Самойлов сохраняет опорные детали и слова (вопрос гражданина «Приезжий?»; «Подкеросинь ему пивко» превращается в «А там, в пивной, пивком ее подкрасим»), место действия (с поправкой; теперь выпивать приходится в столовой «под компот»), портретные черты, легкий «иностранный» привкус в имени и намек на вторую профессию официантки (ср.: «У Юли груди – в полведра. / У Юли – челка. / Она любезна и добра, / но к здешним только» и «А-а выпятил полтинники на Лорку <…> Ей цена-то грош! / Конечно, все при ней: станочек, грудь…» – 187–189), но отношения поэта и гражданина развиваются по схеме, прямо противоположной той, что работала у Слуцкого. Гражданин радостно вступает в беседу с приезжим, мгновенно (не выясняя, кто он) определяет его в собутыльники; с удовольствием рассказывает о себе; придумывает поэту родню; честно делит расход на выпивку («Давай-ка два рубля <…> На-ка сдачу» – куплена, скорее всего, поллитровка за три рубля шестьдесят две копейки) – словом, общается с приезжим как со своим («Вижу – парень ты простой»). Гражданин словоохотлив; поэт молчалив; подчиняясь, он к новому знакомцу не подлаживается (не обсуждает проблему выпивки, не реагирует на неудачу с закрытой пивной) и лишь отвечает на вопросы, сперва односложно, потом – по-прежнему лаконично, но удлиняя реплики, которые звучат все более символично.

 
Ты не Петрова брат?
Поэт
Да нет.
Гражданин
Весь в брата.
Поэт
Нету брата у меня.
Гражданин
Ну весь в сестру. Ведь и сестра родня.
 

Далее следует семистрочная тирада гражданина, в которую вместились: отчет об удачном походе в магазин (который никак не мог быть коротким – поэт отрешенно ждал спутника), движение к пивной, досада гражданина при виде запертой двери, два его предложения – отправиться в столовую, а лучше – к «сестре» поэта. На последнее поэт отвечает развернуто: «Да у меня родни и вовсе нет», что и вызывает чуть раздраженное изумление и «роковой» вопрос: «Так бы сказал… А сам ты кто?». Ответное (заветное) слово рифмуется с «нет» (188) – поэт совершенно одинок[91]91
  В этой связи см.: Швецов Иван. О рифмах «свет – поэт» и «свет – нет» у позднего Е. А. Баратынского // Русская филология. Сб. научных работ молодых филологов. Тарту, 2003. <Вып.> 14. С. 69—74. Уже предшествующая реплика поэта «Нету брата у меня» вторит строке «Я в мире не оставлю брата» из монолога об абсолютном одиночестве: «Гляжу на будущность с боязнью, / Гляжу на прошлое с тоской / И, как преступник перед казнью, / Ищу кругом души родной…» – Лермонтов М. Ю. Указ. соч. Т. 2. С. 22.


[Закрыть]
. Кроме смысла общего (всякий поэт всегда одинок), здесь слышна и автобиографическая нота (Самойлов был единственным сыном). Еще важнее отказ от братства «гражданственного», «фронтового» (что сложно отразится в рассказе поэта) или «трудового» – в духе Слуцкого и Маяковского[92]92
  В стихотворении «Хлеб» (1979) Самойлов словно бы варьирует тезис из «Разговора с фининспектором…» «Труд мой / любому / труду / родствен» (Маяковский В. В. Указ. соч.
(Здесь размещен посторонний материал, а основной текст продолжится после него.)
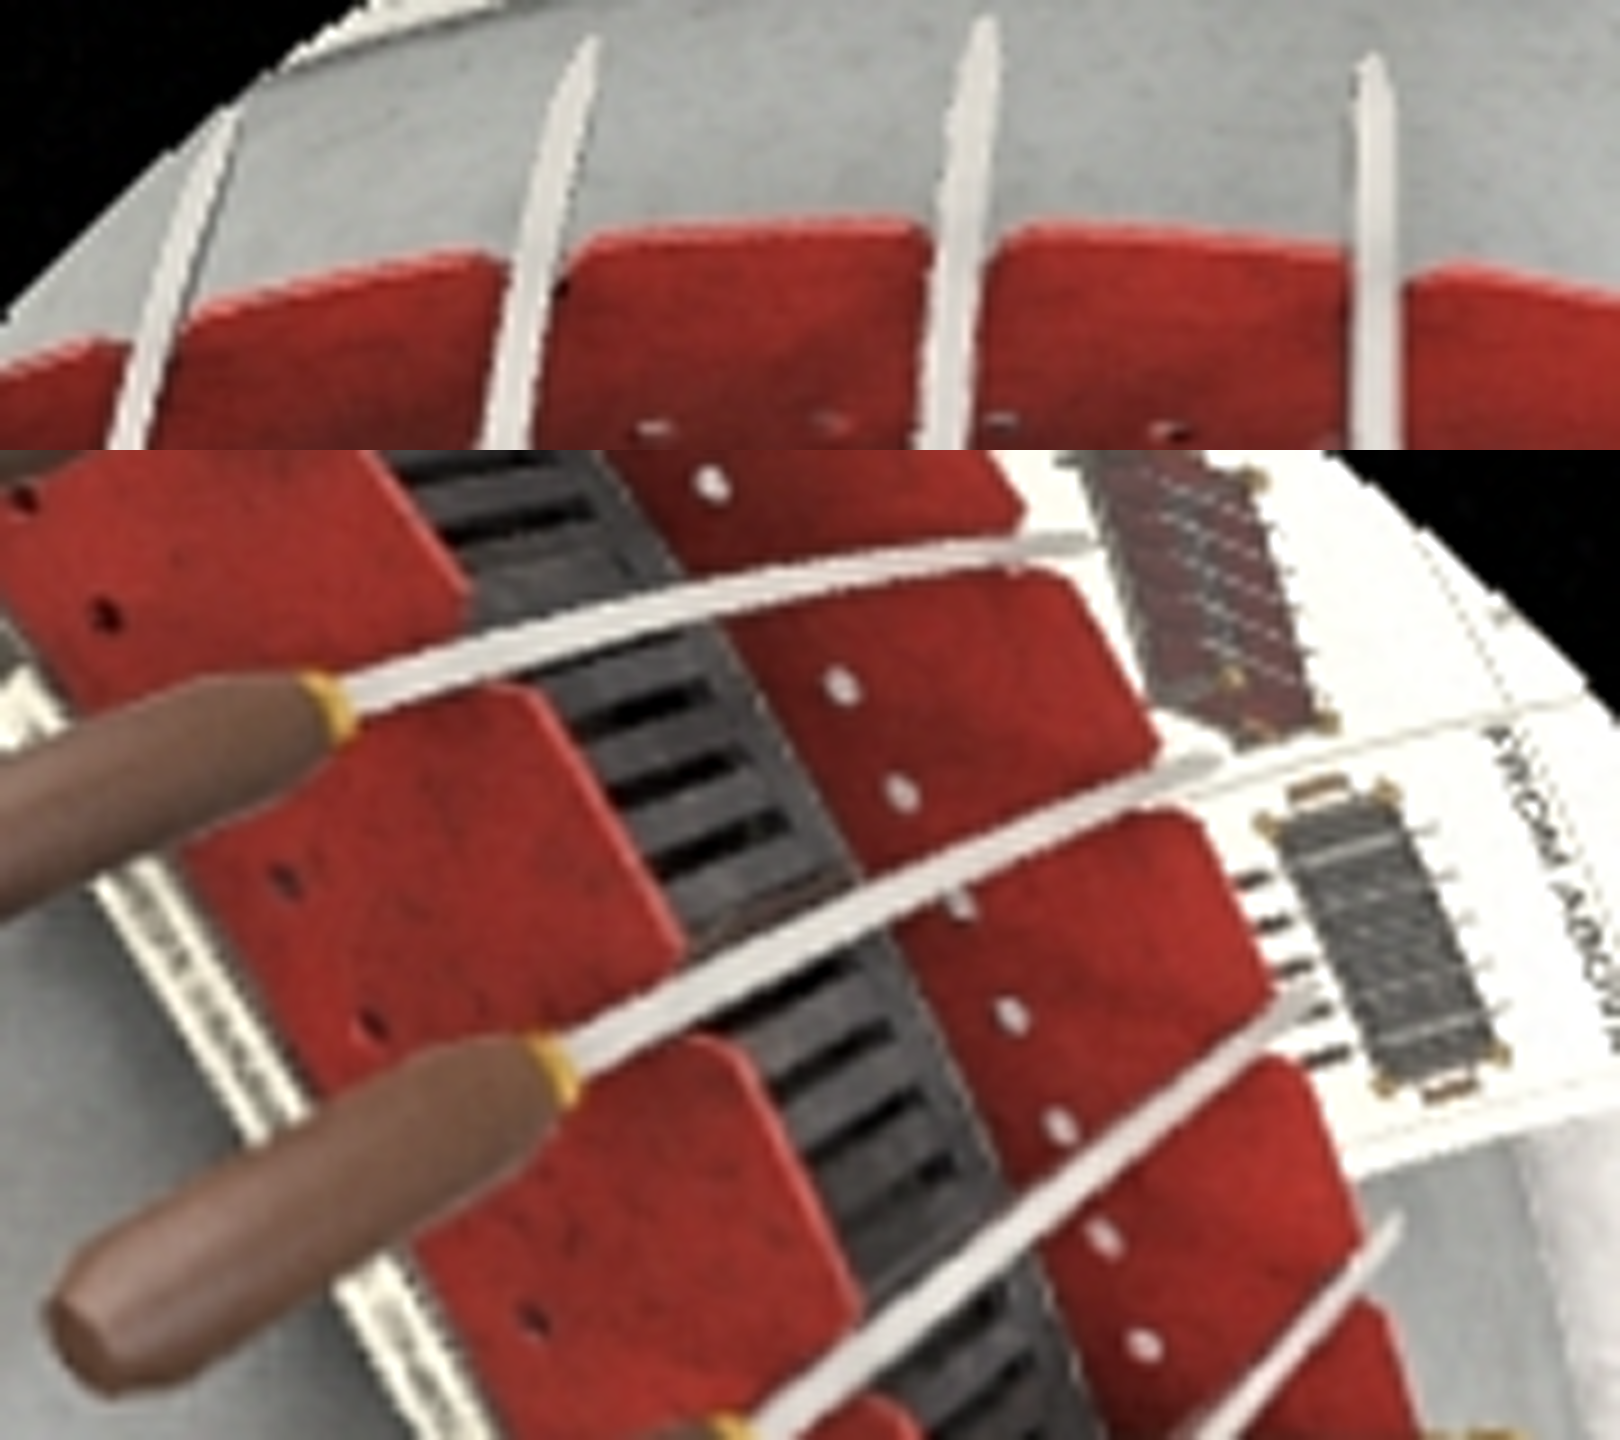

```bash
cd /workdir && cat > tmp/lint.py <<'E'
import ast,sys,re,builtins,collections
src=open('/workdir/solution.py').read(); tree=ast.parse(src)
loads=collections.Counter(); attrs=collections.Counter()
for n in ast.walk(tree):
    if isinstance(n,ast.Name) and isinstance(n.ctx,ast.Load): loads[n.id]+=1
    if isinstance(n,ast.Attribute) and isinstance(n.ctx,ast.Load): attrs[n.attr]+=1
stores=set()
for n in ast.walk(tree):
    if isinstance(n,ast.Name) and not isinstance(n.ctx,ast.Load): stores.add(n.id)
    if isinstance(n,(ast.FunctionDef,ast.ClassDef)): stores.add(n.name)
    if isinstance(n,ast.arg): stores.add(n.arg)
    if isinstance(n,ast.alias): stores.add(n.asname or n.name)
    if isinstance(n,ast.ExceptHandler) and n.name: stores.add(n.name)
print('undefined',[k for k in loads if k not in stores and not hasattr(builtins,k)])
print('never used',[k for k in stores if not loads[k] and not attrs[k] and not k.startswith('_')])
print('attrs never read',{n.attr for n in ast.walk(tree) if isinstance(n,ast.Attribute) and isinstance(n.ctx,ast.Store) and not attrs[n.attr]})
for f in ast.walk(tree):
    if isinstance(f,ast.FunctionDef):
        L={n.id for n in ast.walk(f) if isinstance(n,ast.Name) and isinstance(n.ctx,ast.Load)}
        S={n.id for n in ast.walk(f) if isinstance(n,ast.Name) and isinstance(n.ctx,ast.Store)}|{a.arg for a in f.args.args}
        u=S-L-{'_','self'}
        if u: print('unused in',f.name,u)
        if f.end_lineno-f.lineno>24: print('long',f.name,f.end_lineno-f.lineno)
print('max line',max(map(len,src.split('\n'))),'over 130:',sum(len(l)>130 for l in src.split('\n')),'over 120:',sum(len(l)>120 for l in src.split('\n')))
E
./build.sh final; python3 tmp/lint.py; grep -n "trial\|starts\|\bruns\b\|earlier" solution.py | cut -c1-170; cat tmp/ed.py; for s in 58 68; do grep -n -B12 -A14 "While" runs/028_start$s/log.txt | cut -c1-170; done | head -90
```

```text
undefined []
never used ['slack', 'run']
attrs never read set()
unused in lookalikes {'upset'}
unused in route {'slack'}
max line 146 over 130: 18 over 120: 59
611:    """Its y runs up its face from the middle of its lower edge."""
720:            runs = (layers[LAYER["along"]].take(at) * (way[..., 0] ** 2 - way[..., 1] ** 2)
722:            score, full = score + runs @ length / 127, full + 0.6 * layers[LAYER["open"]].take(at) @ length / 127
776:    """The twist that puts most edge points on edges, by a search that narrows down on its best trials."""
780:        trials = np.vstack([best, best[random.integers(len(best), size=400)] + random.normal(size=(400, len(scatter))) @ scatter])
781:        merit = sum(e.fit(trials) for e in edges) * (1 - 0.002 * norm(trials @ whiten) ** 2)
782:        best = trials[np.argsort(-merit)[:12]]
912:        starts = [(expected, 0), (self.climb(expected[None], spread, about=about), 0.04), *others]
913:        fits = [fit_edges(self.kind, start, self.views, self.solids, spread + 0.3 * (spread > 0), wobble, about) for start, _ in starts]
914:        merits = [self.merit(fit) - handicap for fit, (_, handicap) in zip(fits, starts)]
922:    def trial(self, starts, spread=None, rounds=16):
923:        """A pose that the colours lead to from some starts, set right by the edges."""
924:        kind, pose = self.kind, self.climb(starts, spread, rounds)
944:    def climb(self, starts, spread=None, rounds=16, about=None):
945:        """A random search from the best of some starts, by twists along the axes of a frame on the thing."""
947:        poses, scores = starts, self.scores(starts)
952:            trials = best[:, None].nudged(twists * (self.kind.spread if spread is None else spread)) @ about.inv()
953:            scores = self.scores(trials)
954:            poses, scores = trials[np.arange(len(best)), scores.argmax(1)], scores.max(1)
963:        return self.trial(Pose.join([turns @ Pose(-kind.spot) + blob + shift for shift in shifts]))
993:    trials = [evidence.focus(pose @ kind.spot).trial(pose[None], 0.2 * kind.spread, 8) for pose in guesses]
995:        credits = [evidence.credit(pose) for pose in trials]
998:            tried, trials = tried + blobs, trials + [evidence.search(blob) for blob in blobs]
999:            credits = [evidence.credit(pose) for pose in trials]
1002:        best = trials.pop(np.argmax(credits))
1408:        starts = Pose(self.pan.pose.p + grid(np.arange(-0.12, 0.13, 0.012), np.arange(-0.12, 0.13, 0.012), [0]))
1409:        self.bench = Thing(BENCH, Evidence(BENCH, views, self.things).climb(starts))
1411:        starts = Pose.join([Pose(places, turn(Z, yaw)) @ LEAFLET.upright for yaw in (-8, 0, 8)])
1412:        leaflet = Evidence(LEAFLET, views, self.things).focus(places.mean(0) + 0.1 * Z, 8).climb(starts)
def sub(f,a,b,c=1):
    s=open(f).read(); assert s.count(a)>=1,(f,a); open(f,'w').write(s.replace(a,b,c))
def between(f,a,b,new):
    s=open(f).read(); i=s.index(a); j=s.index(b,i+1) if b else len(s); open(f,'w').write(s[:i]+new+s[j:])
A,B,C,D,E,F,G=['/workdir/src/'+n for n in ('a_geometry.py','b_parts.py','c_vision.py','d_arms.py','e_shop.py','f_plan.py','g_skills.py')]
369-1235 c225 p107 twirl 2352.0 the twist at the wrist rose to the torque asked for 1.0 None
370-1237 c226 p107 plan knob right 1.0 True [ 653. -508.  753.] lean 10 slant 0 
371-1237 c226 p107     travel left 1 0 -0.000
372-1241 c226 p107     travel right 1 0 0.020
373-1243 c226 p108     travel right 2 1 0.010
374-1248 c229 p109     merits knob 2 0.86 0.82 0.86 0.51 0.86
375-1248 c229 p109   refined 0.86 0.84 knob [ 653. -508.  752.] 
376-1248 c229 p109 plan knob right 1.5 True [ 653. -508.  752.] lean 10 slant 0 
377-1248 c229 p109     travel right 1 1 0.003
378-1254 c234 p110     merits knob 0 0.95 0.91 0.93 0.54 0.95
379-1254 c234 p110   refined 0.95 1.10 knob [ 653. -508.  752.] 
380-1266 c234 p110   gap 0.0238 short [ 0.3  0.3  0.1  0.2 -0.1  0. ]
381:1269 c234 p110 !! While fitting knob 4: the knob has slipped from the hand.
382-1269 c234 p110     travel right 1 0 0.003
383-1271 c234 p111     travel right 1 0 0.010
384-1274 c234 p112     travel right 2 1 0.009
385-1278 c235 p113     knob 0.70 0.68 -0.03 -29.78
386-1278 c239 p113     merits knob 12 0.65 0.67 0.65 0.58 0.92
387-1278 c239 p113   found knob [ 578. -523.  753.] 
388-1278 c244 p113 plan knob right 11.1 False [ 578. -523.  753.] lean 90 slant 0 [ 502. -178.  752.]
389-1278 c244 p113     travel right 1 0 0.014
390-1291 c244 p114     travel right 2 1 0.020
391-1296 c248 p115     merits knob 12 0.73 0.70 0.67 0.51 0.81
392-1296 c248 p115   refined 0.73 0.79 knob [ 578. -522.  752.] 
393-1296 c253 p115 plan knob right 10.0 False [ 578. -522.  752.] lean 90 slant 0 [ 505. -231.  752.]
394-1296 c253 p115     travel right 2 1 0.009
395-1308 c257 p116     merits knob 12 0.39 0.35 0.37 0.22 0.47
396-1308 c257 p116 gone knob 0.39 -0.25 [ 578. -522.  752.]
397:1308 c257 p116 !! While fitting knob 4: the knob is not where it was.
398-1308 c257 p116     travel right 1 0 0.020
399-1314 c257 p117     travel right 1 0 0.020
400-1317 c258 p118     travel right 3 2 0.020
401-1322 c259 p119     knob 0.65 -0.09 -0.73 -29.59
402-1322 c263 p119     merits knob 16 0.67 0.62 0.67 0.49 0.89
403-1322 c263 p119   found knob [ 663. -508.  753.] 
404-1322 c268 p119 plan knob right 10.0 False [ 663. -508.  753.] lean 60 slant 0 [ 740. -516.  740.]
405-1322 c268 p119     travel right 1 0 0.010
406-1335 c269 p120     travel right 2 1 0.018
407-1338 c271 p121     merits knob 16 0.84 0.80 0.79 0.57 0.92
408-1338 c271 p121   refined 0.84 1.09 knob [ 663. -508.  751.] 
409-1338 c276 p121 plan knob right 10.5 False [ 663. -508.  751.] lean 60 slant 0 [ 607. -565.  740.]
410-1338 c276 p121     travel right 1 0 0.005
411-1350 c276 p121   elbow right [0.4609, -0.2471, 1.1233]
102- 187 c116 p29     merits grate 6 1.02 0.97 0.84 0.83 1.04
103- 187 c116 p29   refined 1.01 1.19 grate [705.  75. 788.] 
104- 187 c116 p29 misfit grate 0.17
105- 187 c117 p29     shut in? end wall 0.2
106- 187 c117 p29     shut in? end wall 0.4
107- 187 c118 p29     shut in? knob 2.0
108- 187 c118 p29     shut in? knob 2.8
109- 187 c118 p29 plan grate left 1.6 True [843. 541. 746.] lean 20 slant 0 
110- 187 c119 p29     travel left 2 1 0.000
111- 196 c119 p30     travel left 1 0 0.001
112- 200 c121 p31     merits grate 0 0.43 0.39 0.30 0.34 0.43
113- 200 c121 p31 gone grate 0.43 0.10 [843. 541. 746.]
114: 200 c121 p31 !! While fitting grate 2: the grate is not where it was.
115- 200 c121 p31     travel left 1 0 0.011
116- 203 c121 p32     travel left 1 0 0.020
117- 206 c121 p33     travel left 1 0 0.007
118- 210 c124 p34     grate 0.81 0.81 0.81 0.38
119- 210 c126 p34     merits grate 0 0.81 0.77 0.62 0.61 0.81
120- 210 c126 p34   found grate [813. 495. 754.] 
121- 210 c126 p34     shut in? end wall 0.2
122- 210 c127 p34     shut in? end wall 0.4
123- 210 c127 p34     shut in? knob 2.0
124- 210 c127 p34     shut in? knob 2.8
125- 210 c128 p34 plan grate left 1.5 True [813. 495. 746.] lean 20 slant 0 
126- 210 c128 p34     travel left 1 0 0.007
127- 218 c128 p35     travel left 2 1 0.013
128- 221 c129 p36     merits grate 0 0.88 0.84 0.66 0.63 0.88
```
Т. 8. С. 27), но позиция его гораздо тверже; он не оправдывается, а утверждает самодостаточность своего дела, расходясь здесь со столь разными художниками, как Маяковский и Слуцкий, с одной стороны, и Солженицын – с другой (последний литературно-общественный сюжет требует обстоятельного обсуждения). «Сам свой хлеб я сею. / Сам убираю <…> Без вашего хлеба я отощаю. / Ну а вы-то – / Разве будете сыты хлебом да щами / Без моего звонкого жита?» (263—264). Не касаясь мифопоэтической (и евангельской) символики отождествления «слова» и «зерна» и ее многообразных рецепций в русской модернистской литературе (кроме прочего, в «Хлебе» почти наверняка обыгрываются генезис и семантика фамилии самого «ненужного» и далекого от «масс», но очень значимого для Самойлова поэта – Хлебникова), отмечу полемику с влиятельными «почвенническими» умонастроениями. Отсюда важность не только «земледельческого» кода, но и русской его огласовки: «В русское небо с заботой гляжу я, пахарь безвестный» (264) – при этом взгляд направлен в небо, а не в землю. Ср. в «Оде» (1982): «России нужны слова о хлебе, / Поскольку живет она не на небе. // Живет не на небе? А может быть – в небе, / Поскольку так широки ее бреги» (317).


[Закрыть]
.

Непросто дело обстоит и с «братством поэтическим», которое Самойловым (пожалуй, уже с середины 1950-х) воспринимается как ценность не вполне устойчивая, подверженная коррозии, а потому и вызывающая печальную рефлексию. В стихотворении «Перебирая наши даты…» (1961) братство поэтов существует лишь в воспоминаниях, что связано не только с гибелью друзей на войне:

 
Аукаемся мы с Сережей,
Но леса нет, и эха нету (113).
 

В Сереже однозначно опознается Сергей Наровчатов, не-упоминание третьего оставшегося в живых сочлена довоенной поэтической компании пятерых (Михаил Кульчицкий и Павел Коган убиты) – Бориса Слуцкого – демонстративно. Возвращаясь к теме в стихотворении «Пятеро» (1973), Самойлов внешне мягчает, но в строках «Третий стал, чем быть назначен, / А четвертый – тем, чем стал» больше горечи, чем радости от удач, которым вроде бы потворствует «слово – солнечный кристалл». (Читатель, не располагающий дополнительной информацией, в принципе не может решить, как распределены роли между Наровчатовым и Слуцким, кто тут «третий», а кто – «четвертый»; едва ли эта двусмыслица – плод небрежности.) Финал – «И оплакивает пятый / Участь этих четверых» (215) – развеивает остатки иллюзии. Третья вариация – «Жизнь сплетает свой сюжет…» (1981) – посвящена Б<орису> С<луцкому>, но и здесь единство связано с прошлым, которое оборвалось уходом на войну: «Но сияет вдалеке / Свежий свет того июня» (302). В «Попытке воспоминаний» о Наровчатове Самойлов тщательно прячет сокровенное слово в забавный рассказ о дикции друга довоенных лет, который со временем вышел в писательские начальники:

У него было характерное произношение: твердое «ш» перед гласными он произносил как “ф”. Это придавало особое обаяние его речи, придавало воздушность и сочность его прекрасному говору.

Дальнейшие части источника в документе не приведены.